L’arrêt rendu par la Cour d’appel d’Aix-en-Provence le 2 avril 2025 (n° 20/06003) montre les réticences qu’ont les juges du fond à accueillir des reproches qui n’ont jamais été faits à l’agent commercial pendant l’exécution du contrat.
Il arrive en effet souvent qu’à l’appui de la faute grave, les mandants allèguent des faits qui n’ont jamais été invoqués avant la rupture des relations contractuelles, alors que leur commission s’est inscrite dans une certaine durée. En pareille circonstance, les juges ont tendance à douter de la véracité des circonstances alléguées en partant du principe que des faits rendant impossible la poursuite du contrat doivent être immédiatement reprochés à l’agent commercial. Ainsi, et par exemple, la Cour d’appel de Caen dans un arrêt du 9 mai 2019 (Glineur/Rey Surgelés, n° 17/2305) considère que le défaut d’envoi de rapport trimestriel par l’agent commercial n’est pas fautif car il n’a jamais suscité la moindre critique de la part du mandant ni de mise en demeure de produire les documents demandés. Le raisonnement est identique de la part de la Cour de Montpellier (15 juin 2004 Baldini/Epsilon, RG n° 03/2185) s’agissant d’une absence de critique concernant une prétendue insuffisance de chiffre d’affaires ou des reproches de menace et de violence formés après l’assignation en paiement par l’agent commercial (25 janvier 2012 Bourtoire/Pastor, n° 10/8015) ou des difficultés relationnelles alléguées par le mandant (Aix-en-Provence 25 janvier 2012 Guarisco Fashion/Melane, n° 2012/26).
Tel était le cas en l’espèce puisque la société mandante avant la rupture des relations contractuelles n’avait jamais adressé le moindre reproche à son agent commercial. En conséquence, et conformément à la jurisprudence habituelle, les juges de la Cour d’appel d’Aix-en-Provence estiment que les griefs de la société mandante sont invraisemblables en relevant que : « Les factures non-conformes pour ne pas indiquer le n° de TVA, ont été réglées sans observation ni contestation de l’association Adict-Farandole, jusqu’à la survenance du litige et l’octroi de remises qualifiées d’excessives n’a jamais fait l’objet d’aucun échange ni contestation entre les parties depuis 1990.
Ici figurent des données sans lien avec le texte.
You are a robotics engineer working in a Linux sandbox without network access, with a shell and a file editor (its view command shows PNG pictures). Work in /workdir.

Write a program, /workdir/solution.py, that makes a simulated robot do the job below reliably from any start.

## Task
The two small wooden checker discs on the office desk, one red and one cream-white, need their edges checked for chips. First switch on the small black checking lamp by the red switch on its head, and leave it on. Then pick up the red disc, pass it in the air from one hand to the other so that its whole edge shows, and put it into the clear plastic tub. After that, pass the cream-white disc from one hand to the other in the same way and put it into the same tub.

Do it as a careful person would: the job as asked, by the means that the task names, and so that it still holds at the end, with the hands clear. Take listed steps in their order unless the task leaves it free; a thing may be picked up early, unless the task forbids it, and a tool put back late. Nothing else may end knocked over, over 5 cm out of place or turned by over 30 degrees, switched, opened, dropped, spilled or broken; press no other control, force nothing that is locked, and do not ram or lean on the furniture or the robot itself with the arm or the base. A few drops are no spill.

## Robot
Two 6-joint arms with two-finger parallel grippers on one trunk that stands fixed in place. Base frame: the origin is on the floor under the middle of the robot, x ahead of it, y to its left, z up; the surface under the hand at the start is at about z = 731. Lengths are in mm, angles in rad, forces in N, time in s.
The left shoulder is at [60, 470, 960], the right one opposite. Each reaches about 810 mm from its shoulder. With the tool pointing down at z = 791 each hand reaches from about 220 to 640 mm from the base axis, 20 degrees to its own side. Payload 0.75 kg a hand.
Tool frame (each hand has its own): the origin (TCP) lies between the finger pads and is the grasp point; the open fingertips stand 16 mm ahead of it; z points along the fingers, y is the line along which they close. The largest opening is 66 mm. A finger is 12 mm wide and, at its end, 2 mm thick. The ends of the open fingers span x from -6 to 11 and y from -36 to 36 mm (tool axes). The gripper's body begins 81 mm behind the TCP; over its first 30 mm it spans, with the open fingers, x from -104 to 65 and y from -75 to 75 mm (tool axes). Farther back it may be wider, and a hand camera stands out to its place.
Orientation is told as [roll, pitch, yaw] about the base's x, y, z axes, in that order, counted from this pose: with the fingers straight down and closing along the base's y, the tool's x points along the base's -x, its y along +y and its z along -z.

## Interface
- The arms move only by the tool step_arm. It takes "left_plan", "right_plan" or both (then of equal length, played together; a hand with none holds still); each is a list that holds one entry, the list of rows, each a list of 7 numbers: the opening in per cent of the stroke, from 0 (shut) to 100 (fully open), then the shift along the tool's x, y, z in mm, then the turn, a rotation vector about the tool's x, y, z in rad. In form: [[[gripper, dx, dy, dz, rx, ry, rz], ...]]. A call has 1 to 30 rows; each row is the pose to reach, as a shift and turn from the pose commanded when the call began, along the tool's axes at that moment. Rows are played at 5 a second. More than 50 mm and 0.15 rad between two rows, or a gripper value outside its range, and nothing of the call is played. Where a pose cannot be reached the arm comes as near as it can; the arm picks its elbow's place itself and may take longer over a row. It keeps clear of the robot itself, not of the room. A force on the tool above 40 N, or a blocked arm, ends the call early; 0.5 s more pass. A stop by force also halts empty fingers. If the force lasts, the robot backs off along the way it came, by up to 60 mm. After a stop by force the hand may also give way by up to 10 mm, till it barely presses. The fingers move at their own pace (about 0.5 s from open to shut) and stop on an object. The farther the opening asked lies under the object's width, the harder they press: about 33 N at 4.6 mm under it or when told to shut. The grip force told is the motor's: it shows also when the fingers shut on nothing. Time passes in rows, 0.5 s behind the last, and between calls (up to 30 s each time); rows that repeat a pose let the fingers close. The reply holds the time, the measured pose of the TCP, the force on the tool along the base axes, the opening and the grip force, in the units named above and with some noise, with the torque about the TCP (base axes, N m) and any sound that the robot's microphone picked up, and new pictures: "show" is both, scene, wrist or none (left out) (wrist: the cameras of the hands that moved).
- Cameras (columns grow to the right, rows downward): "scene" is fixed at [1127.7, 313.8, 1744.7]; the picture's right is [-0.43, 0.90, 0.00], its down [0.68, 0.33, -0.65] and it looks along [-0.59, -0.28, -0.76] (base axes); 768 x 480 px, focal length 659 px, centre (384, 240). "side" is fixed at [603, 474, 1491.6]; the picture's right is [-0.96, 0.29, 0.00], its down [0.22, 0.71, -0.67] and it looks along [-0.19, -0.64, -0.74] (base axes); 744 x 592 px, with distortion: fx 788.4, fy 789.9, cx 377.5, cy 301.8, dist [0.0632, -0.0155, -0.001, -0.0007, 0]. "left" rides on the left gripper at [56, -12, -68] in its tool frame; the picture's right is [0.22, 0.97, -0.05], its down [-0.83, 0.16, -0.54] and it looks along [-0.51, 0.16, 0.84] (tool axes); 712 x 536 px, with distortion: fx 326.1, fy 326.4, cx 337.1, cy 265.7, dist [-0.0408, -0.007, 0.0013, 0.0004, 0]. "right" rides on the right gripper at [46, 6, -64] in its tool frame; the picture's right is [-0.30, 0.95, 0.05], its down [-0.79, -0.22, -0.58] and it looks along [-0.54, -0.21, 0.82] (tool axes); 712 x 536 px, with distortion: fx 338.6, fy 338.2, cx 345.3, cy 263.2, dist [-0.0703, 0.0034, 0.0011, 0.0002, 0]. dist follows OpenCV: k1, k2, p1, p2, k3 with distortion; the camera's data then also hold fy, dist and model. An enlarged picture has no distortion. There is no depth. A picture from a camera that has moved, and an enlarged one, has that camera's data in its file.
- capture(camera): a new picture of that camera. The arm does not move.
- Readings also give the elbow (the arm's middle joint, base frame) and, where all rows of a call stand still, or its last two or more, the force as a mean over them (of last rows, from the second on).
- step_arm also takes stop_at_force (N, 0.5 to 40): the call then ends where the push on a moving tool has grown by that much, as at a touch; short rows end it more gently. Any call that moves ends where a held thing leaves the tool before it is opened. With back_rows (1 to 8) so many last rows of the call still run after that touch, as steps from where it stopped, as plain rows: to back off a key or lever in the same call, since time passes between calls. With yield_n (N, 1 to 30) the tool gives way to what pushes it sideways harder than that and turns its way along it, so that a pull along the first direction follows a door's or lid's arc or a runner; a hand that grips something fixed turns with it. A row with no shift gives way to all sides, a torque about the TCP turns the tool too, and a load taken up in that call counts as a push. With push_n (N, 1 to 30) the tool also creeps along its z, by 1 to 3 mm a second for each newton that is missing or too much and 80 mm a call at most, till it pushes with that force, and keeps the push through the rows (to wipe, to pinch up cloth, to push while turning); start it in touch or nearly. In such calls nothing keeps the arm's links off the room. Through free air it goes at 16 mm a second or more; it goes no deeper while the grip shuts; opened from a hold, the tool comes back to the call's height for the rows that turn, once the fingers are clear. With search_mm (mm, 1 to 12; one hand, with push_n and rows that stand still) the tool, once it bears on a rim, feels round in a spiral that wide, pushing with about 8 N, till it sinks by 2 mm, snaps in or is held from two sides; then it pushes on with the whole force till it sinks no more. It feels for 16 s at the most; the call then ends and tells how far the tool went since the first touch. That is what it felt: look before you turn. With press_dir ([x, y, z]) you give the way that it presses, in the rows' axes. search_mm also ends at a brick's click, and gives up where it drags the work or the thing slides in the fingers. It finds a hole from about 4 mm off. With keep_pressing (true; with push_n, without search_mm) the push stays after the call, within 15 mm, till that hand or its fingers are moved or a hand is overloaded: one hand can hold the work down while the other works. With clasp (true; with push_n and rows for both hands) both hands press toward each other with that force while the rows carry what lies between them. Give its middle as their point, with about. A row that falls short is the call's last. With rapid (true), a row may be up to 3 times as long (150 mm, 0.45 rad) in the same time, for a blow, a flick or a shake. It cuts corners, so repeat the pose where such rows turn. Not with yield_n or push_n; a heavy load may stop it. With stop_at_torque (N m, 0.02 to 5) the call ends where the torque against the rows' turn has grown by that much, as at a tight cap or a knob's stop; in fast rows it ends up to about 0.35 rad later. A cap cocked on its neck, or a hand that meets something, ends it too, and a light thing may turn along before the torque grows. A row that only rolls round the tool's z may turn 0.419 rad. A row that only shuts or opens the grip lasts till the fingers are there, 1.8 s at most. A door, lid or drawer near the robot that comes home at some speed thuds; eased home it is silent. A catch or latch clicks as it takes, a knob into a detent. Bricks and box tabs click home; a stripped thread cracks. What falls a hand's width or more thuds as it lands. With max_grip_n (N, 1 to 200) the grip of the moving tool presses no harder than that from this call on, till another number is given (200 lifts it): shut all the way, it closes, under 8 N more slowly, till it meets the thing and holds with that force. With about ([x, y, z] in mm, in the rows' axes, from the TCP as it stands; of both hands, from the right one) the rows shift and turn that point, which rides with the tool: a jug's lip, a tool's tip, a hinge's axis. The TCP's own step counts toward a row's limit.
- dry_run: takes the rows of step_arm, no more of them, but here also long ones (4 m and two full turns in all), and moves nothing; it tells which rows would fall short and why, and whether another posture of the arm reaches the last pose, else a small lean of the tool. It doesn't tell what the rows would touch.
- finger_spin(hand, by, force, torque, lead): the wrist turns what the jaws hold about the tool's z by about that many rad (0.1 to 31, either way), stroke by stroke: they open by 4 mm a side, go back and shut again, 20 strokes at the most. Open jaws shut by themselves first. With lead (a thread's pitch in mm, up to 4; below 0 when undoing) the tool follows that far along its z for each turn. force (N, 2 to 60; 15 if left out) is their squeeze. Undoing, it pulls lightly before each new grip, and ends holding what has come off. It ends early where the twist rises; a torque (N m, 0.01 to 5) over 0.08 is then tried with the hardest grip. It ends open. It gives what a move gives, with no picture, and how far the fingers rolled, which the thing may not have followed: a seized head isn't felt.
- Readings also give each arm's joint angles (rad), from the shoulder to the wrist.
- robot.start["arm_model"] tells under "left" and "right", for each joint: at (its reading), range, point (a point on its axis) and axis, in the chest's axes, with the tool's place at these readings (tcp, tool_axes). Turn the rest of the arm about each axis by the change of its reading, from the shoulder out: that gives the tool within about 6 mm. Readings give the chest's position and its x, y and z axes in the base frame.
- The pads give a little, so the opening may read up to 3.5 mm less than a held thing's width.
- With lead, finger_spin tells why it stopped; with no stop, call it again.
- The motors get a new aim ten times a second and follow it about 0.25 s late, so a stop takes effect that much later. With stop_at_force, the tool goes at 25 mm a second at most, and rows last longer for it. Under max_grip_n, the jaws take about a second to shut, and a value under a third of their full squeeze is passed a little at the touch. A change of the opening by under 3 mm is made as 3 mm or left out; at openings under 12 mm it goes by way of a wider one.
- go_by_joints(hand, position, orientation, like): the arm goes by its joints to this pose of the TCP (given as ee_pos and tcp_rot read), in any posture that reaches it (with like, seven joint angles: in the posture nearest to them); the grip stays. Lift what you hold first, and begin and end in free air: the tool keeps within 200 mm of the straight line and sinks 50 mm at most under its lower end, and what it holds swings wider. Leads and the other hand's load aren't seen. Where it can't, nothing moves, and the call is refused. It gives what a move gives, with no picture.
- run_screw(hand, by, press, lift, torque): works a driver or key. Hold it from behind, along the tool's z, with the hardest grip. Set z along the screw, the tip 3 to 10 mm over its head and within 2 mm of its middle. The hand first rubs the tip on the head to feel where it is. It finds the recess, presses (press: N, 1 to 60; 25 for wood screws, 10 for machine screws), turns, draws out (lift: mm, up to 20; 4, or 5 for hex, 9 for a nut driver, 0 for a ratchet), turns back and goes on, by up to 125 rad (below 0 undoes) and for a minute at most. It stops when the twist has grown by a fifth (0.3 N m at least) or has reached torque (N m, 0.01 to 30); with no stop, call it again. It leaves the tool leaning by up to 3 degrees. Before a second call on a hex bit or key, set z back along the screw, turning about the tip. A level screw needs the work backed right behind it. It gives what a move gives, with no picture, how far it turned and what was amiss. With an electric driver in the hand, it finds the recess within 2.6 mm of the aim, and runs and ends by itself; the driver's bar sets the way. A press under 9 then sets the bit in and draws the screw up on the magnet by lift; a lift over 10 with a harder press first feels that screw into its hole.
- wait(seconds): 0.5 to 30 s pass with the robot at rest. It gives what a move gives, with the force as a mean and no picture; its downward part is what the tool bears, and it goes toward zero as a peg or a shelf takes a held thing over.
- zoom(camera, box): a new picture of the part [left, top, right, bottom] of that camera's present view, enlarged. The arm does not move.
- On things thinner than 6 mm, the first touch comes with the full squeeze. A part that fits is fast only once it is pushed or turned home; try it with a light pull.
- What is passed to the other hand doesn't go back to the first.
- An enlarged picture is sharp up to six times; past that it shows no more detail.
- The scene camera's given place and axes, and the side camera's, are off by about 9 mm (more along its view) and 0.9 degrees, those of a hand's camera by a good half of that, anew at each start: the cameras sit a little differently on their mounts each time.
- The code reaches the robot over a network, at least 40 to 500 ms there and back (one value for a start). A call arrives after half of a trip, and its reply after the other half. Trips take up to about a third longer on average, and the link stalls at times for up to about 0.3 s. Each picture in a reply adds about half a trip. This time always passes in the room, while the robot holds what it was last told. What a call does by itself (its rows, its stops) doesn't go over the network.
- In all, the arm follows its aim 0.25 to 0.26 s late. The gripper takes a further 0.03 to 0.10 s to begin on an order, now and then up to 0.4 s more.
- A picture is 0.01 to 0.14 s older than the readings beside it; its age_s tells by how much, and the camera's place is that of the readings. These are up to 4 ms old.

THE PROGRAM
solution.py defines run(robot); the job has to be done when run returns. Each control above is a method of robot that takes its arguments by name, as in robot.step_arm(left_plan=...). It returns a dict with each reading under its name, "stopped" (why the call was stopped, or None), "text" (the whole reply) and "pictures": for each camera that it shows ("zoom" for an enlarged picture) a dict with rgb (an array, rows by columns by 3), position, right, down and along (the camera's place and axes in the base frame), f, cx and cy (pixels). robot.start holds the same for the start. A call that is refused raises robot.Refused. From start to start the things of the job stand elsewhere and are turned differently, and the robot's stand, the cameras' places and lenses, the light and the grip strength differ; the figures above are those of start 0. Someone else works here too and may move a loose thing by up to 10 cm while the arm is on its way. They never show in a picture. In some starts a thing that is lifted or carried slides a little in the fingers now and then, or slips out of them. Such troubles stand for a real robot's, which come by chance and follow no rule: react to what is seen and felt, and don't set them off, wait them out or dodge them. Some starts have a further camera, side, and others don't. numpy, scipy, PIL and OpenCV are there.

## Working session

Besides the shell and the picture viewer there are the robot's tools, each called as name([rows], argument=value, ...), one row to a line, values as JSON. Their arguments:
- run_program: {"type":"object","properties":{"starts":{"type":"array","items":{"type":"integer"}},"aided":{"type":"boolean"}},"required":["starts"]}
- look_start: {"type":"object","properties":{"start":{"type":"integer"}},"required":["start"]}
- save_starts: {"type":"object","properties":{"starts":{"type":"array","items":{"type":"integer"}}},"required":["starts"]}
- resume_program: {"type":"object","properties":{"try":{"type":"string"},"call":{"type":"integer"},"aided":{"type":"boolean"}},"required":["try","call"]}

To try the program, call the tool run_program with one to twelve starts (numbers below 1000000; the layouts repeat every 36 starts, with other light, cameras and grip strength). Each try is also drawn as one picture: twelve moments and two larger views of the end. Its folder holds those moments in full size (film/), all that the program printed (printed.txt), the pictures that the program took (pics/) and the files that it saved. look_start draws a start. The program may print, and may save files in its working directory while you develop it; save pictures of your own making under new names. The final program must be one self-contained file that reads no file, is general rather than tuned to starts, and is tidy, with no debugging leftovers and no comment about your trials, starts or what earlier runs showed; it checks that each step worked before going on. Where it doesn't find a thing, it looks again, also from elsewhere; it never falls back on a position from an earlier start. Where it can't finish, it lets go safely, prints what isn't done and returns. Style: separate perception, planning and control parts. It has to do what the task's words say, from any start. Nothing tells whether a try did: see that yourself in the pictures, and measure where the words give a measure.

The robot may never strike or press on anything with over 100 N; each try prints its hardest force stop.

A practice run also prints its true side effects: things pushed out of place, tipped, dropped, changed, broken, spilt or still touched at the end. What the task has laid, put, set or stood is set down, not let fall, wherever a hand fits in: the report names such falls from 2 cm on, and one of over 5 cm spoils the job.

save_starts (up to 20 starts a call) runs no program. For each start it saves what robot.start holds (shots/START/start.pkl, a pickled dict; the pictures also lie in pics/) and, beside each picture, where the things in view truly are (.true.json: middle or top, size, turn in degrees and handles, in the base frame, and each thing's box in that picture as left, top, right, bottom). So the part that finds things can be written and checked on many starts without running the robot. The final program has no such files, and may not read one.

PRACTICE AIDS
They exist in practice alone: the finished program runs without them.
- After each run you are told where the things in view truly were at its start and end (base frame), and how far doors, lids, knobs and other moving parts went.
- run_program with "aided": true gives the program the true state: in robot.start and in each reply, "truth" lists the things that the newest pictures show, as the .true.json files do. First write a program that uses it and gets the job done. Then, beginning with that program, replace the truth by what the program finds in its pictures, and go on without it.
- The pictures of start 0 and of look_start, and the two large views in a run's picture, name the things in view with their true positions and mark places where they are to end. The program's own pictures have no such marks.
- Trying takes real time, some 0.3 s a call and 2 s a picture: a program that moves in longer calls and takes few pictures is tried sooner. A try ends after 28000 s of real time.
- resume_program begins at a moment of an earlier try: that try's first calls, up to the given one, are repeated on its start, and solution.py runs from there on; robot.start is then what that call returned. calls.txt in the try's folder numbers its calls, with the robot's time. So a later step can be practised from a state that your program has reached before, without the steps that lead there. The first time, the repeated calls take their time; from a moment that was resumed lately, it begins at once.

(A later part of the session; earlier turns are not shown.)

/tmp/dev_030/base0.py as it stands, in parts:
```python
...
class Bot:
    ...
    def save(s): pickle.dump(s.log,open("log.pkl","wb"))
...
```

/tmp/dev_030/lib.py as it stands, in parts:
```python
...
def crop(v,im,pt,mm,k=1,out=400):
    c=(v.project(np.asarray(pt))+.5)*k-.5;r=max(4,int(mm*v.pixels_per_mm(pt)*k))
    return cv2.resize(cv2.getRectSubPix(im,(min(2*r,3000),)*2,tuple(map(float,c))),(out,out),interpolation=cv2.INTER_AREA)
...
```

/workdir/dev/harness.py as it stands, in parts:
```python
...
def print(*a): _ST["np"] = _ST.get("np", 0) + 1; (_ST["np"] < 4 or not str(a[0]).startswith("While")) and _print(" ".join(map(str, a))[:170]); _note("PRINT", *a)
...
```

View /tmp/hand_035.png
La déloyauté alléguée consiste pour l’association Adict-Farandole à avoir monnayé des remises très larges pour favoriser le développement de son activité auprès de la cave de Cairanne, mais il n’est produit aucune pièce à l’appui de la demande et l’absence de réponse à une sommation de communiquer ne saurait valoir preuve du manquement reproché.
La faute grave n’est donc pas établie et M. [I][M] doit bénéficier de l’indemnité de rupture… ».
Cette décision mérite une pleine approbation.